EV = Market Cap + Total Debt + Preferred Equity + Minority Interest-Cash & Cash Equivalents
EV / FCF = EV / FCF
FCF Yield on EV(%) = FCF / EV × 100

Example

Assume: Market Cap = $12,000,000,000; Total Debt = $4,000,000,000; Cash & Equivalents = $1,000,000,000; Minority Interest = $0; Preferred Equity = $0; Free Cash Flow (TTM) = $1,000,000,000.

Compute enterprise value:

EV = 12,000,000,000 + 4,000,000,000 + 0 + 0-1,000,000,000 = 15,000,000,000
Compute EV / FCF multiple: EV / FCF = 15,000,000,000 / 1,000,000,000 = 15x
Compute FCF yield on EV: FCF Yield on EV(%) = 1,000,000,000 / 15,000,000,000 × 100 = 6.67%

Frequently Asked Questions

Should I use TTM free cash flow or forward free cash flow for EV/FCF?

Use TTM for a clean “what the business generated in the last 12 months” snapshot (matches the field in this calculator). Use forward FCF only if you have a credible forecast—then compare forward-to-forward across peers, not forward-to-TTM.

Why is my EV/FCF negative (or showing a weird number)?

EV/FCF turns negative when free cash flow is negative. It can also blow up when FCF is very close to zero—small denominator, huge multiple.

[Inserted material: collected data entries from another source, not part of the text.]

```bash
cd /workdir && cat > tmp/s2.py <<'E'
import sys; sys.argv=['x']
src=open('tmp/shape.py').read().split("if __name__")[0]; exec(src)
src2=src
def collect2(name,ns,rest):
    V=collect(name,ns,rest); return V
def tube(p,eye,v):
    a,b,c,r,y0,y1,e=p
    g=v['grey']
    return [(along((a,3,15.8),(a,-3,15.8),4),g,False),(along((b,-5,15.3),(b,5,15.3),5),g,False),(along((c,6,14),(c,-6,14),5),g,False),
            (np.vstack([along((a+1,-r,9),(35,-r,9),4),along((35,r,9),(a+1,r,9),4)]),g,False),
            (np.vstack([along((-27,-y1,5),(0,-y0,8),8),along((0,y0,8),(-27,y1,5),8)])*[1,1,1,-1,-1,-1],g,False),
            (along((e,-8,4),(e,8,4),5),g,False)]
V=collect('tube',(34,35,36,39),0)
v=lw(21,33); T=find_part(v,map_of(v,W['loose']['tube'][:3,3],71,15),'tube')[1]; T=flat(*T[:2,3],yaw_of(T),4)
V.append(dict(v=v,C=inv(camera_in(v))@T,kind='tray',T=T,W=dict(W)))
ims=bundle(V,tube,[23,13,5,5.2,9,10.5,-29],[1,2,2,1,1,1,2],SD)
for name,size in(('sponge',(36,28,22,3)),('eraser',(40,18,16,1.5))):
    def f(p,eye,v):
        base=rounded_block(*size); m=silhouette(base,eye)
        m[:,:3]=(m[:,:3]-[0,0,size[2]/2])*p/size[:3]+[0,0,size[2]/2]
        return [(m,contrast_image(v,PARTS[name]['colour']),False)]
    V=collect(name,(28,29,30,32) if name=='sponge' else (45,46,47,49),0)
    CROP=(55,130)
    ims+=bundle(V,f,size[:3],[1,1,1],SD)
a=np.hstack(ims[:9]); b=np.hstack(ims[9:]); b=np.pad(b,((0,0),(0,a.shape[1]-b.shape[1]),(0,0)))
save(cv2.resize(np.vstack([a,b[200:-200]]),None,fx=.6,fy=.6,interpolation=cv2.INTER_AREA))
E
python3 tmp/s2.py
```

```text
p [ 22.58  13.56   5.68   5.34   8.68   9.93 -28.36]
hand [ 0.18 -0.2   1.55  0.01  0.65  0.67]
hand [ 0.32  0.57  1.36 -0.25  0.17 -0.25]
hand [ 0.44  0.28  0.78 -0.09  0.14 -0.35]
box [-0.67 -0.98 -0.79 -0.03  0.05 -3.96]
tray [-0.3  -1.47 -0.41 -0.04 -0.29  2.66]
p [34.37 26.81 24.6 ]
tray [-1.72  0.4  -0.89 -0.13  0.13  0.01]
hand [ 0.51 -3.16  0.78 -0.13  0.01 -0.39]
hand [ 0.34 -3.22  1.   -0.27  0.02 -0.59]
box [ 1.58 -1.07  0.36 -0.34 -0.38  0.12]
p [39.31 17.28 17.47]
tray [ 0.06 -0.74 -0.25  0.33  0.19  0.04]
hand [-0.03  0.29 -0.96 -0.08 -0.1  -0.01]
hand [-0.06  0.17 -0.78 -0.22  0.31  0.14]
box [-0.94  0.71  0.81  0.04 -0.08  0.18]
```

In those cases, the “FCF Yield on EV” line is usually easier to interpret.

Do I need to include cash, debt, minority interest, and preferred equity in Enterprise Value?

Yes if you’re building EV from components. EV is meant to reflect the value of the whole business to all capital providers, so you add financing claims (debt, preferred equity, minority interest) and subtract cash & cash equivalents.

Is it okay to divide EV by “free cash flow to equity” (levered FCF)?

Not for clean comparisons. EV is a company-wide (capital-structure-neutral) value, so the most consistent denominator is unlevered free cash flow (cash flow available to all providers). If your FCF is equity-only, use an equity-only multiple (like P/FCF) instead.